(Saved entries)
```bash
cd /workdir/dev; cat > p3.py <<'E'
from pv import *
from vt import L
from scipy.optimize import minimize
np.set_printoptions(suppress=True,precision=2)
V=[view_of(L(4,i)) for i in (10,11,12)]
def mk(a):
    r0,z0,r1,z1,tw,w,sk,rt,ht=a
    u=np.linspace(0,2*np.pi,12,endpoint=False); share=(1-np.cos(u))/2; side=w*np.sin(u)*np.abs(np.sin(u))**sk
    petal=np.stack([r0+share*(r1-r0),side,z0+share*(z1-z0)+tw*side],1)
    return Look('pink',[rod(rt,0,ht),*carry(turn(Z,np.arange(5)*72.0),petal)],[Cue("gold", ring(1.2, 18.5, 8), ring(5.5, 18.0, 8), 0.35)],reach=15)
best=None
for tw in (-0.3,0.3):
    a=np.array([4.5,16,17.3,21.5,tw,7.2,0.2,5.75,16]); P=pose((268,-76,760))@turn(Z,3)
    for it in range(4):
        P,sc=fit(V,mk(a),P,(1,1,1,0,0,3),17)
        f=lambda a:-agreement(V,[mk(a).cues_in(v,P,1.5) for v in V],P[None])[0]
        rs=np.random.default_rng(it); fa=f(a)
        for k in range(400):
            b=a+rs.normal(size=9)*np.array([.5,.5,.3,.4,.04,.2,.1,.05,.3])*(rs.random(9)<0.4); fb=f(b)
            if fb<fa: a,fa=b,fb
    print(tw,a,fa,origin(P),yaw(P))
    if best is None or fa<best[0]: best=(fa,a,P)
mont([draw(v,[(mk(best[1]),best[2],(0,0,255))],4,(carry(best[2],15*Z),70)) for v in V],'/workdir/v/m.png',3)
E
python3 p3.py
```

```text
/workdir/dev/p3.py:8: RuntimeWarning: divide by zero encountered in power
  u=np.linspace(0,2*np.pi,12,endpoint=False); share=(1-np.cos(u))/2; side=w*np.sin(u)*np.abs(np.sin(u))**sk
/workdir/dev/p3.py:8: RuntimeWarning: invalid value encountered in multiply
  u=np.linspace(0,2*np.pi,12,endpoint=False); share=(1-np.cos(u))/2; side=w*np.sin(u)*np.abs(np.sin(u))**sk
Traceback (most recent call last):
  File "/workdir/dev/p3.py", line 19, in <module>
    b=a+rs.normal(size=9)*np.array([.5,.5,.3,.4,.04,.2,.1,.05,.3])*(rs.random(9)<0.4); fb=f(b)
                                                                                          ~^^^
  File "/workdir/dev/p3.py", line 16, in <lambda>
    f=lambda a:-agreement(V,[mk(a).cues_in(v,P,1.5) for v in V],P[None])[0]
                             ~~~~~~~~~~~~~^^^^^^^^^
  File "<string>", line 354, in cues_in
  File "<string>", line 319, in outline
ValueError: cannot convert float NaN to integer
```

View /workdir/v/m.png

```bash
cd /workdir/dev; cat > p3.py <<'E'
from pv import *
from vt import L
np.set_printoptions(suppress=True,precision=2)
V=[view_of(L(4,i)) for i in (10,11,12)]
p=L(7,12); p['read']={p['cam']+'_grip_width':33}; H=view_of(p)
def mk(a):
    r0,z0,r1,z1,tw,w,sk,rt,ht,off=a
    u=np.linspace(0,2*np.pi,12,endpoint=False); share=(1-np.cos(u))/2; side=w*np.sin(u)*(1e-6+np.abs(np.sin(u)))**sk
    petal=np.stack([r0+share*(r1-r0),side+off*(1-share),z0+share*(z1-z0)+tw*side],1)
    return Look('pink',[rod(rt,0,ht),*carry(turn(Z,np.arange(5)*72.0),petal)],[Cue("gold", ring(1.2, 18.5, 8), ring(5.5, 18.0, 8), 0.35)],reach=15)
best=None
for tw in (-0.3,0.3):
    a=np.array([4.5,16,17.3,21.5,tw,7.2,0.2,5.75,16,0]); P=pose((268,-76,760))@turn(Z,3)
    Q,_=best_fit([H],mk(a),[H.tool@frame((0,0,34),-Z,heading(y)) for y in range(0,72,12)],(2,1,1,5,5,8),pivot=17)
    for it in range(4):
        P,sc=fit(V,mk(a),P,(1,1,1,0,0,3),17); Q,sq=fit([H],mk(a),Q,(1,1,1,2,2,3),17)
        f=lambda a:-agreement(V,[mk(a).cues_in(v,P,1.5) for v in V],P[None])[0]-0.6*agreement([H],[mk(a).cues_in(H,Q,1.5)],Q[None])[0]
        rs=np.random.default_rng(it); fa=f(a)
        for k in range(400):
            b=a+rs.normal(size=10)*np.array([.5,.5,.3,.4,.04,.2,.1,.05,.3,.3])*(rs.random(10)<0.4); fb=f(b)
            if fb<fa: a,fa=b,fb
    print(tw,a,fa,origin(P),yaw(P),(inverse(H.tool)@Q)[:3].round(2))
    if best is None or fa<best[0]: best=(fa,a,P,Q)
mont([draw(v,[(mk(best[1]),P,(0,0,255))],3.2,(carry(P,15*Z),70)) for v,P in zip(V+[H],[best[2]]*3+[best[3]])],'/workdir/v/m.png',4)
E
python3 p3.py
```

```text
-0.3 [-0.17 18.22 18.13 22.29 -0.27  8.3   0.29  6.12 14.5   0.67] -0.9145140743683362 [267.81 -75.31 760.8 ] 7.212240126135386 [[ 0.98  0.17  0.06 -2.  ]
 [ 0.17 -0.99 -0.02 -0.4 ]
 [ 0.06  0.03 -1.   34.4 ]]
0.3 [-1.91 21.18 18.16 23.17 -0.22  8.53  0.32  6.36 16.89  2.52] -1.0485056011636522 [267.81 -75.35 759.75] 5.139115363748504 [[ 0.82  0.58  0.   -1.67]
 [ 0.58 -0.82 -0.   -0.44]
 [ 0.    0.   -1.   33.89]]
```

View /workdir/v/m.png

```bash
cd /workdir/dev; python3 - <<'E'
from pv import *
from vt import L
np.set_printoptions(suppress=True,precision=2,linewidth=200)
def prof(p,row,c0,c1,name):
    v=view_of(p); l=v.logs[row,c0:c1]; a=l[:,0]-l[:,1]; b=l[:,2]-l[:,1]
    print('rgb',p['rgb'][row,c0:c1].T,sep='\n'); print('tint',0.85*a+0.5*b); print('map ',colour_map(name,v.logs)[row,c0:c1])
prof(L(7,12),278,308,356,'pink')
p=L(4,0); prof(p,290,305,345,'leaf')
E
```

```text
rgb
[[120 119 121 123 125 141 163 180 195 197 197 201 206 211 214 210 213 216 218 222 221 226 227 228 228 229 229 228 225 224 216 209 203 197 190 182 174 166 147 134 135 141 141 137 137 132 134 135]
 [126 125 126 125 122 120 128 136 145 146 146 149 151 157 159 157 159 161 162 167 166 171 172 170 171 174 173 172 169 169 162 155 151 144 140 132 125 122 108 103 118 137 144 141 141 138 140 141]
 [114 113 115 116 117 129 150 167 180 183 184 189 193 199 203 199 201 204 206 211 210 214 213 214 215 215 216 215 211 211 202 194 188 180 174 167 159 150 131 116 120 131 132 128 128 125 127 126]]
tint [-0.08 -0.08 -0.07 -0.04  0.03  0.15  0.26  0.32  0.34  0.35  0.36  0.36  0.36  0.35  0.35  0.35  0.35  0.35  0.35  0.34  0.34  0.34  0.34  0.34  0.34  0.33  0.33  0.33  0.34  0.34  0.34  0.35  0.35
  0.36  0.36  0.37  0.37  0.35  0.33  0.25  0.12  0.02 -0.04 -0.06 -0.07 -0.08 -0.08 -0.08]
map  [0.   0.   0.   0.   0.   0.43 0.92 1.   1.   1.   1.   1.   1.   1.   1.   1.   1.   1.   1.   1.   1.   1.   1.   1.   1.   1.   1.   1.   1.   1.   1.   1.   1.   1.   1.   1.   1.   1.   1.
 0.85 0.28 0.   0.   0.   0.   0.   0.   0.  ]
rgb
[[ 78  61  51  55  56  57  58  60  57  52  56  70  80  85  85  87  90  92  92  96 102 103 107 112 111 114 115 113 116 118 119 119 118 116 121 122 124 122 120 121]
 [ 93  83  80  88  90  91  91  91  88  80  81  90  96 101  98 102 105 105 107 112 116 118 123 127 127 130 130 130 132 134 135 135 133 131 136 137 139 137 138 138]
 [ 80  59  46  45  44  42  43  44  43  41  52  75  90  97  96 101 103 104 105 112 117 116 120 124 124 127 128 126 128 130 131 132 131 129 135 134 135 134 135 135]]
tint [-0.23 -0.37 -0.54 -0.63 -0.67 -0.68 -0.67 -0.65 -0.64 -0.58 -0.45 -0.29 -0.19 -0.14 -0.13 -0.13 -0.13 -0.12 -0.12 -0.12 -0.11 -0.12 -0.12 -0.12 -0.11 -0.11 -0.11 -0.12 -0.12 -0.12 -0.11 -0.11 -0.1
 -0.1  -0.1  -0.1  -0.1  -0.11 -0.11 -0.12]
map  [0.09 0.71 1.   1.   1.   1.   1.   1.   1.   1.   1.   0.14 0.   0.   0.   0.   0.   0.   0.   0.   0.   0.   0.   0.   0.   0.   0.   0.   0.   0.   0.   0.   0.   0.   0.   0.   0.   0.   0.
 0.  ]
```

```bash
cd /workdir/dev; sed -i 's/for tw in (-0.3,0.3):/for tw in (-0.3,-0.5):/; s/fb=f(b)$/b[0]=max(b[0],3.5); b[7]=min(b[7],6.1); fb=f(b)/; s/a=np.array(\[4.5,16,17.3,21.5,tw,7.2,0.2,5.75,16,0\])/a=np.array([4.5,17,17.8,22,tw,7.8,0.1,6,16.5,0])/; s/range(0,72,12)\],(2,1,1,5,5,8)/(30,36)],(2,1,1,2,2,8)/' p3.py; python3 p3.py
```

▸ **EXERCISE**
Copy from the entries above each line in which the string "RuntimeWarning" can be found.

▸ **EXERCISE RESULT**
/workdir/dev/p3.py:8: RuntimeWarning: divide by zero encountered in power
/workdir/dev/p3.py:8: RuntimeWarning: invalid value encountered in multiply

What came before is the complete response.